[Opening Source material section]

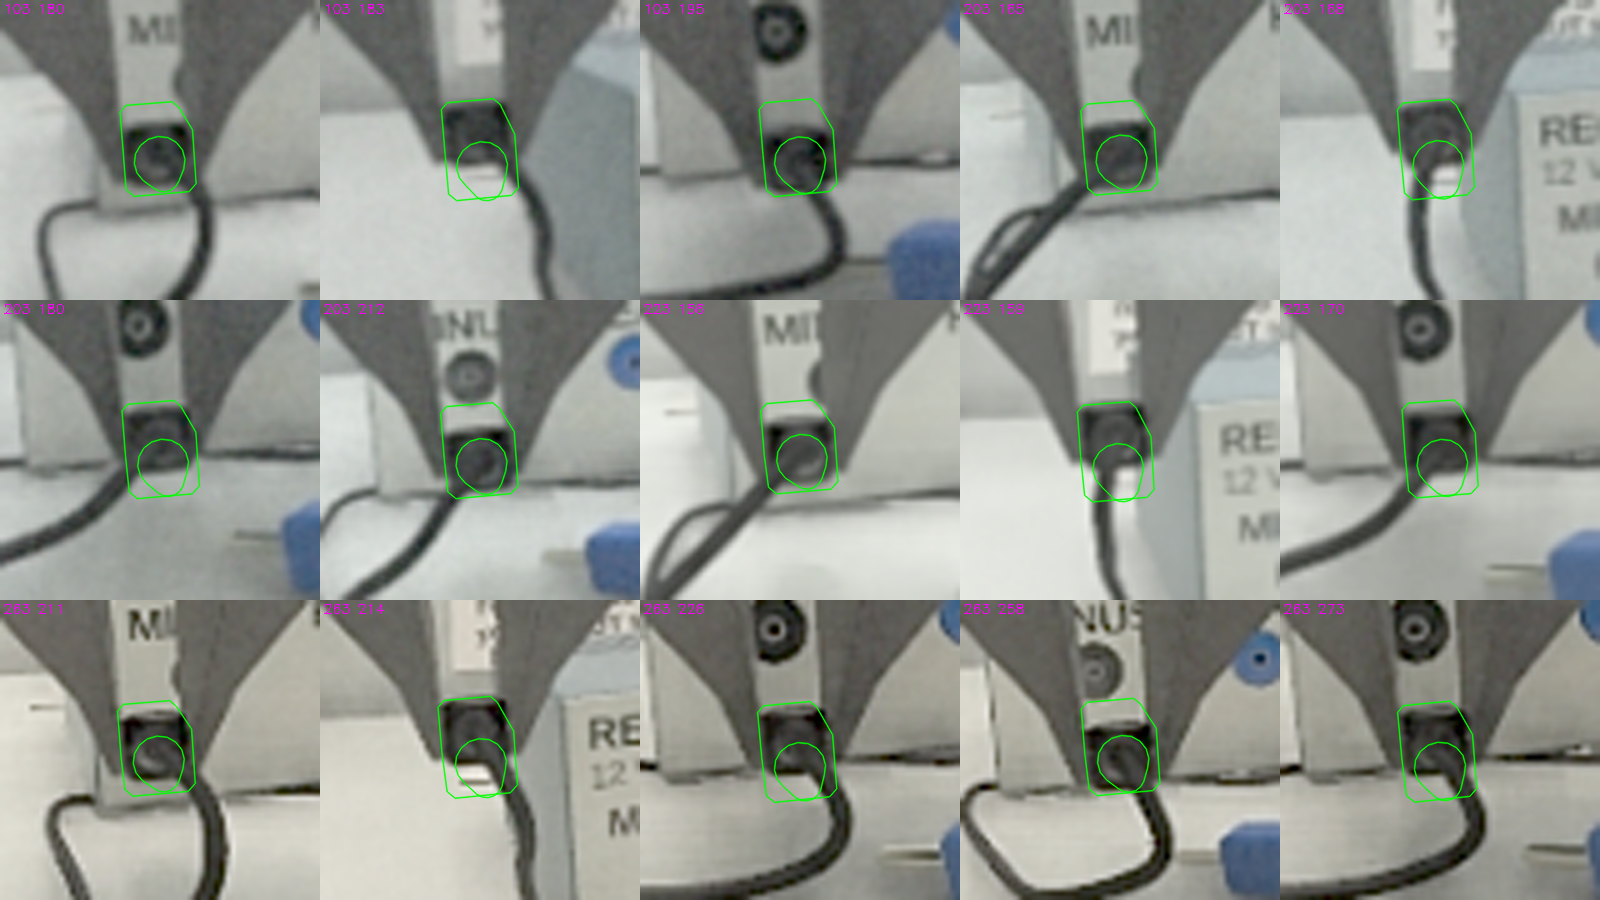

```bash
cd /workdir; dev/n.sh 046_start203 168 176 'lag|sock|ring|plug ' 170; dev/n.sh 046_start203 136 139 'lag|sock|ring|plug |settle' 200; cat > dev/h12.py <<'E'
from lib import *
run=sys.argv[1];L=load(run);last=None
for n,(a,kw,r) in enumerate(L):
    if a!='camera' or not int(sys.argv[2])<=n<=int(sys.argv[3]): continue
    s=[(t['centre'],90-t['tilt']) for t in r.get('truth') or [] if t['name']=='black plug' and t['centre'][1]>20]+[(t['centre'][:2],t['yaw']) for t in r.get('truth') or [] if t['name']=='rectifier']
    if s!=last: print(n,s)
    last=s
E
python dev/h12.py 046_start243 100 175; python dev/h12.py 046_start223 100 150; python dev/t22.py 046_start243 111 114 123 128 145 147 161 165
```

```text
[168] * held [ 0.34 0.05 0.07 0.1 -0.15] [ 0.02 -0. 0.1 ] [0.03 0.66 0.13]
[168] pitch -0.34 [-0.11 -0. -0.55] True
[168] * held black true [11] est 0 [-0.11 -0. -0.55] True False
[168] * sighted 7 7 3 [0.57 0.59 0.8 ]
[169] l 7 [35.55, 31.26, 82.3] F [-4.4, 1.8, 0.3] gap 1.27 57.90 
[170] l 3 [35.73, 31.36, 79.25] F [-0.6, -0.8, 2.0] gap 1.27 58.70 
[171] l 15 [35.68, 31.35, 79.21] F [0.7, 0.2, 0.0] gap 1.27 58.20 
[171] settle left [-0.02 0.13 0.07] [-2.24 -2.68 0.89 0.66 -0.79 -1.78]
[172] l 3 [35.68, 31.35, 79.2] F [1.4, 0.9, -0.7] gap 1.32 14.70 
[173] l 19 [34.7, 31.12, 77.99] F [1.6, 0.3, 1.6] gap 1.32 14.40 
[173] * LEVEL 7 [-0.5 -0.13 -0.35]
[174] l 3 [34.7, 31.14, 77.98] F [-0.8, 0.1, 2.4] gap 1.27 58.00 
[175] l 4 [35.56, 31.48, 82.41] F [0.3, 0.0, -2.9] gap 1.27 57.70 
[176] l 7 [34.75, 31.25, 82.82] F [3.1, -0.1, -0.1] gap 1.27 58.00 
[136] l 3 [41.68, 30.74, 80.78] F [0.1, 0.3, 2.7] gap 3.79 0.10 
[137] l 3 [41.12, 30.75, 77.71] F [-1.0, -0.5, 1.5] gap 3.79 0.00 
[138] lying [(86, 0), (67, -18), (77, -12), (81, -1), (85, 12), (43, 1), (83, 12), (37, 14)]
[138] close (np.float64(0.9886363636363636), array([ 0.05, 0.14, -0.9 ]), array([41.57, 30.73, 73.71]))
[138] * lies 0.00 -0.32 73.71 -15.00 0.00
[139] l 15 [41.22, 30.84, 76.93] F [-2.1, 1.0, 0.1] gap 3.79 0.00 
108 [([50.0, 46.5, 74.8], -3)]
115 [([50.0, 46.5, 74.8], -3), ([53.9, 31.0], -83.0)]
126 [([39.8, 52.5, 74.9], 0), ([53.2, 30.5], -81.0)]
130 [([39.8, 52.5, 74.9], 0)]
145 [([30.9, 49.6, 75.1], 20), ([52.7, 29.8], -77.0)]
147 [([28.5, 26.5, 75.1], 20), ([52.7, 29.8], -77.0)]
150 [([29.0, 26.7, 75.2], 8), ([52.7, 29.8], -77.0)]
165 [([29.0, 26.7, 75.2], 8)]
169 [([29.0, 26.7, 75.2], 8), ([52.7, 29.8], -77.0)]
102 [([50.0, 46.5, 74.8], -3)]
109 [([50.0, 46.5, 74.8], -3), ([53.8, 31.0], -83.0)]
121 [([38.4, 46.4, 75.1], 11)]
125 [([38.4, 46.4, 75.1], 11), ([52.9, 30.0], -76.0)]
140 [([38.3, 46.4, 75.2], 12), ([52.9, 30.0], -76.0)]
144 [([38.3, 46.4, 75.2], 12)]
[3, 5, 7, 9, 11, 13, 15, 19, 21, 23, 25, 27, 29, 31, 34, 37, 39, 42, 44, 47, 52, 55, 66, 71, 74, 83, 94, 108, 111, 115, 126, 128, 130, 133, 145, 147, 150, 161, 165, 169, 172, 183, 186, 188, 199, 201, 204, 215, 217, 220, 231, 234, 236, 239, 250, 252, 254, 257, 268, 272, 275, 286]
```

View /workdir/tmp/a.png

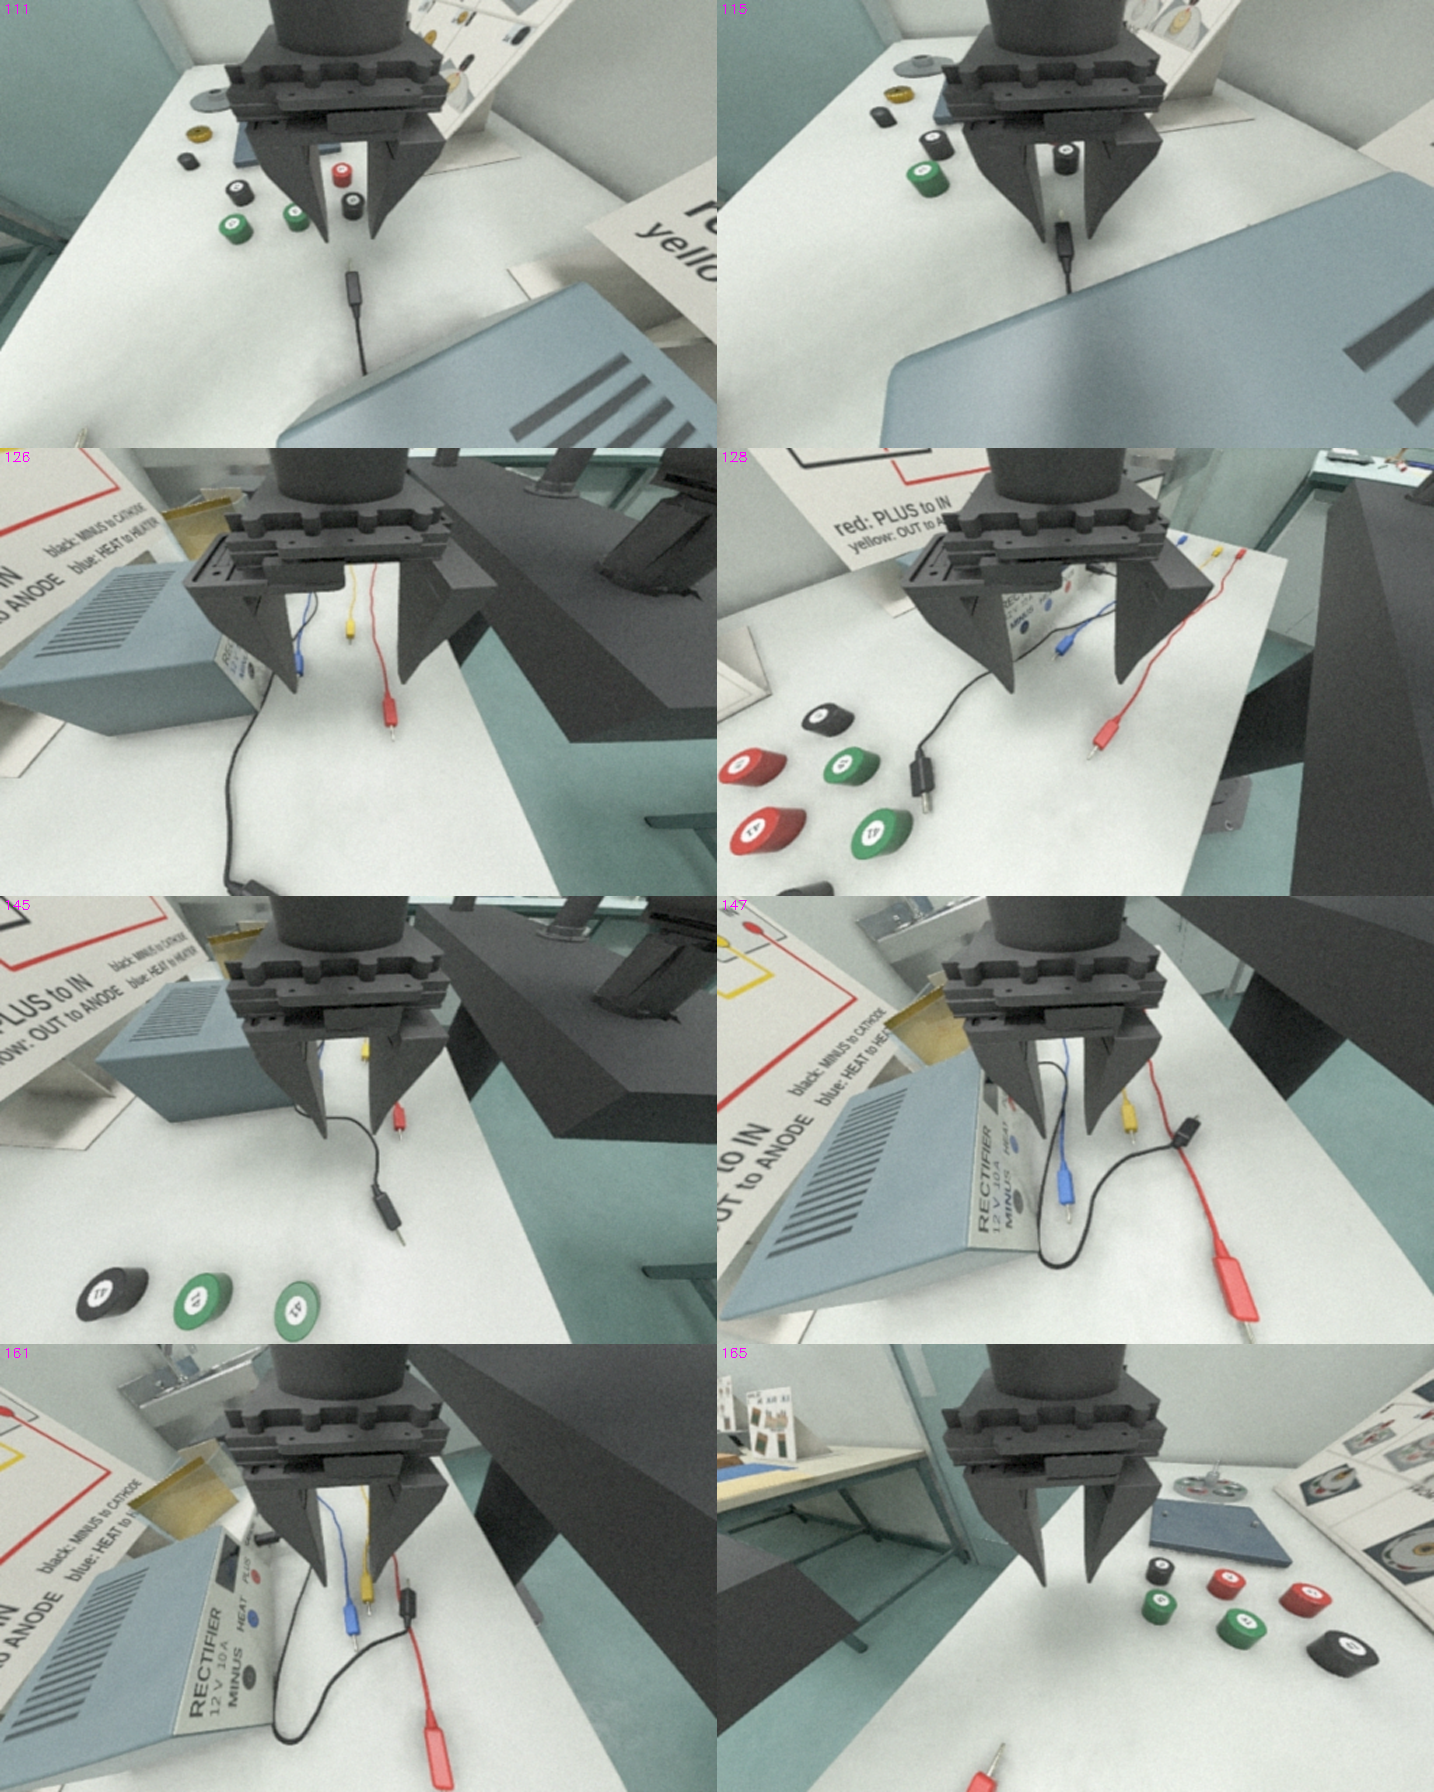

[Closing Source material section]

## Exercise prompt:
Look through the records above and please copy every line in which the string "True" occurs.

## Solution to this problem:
[168] pitch -0.34 [-0.11 -0. -0.55] True
[168] * held black true [11] est 0 [-0.11 -0. -0.55] True False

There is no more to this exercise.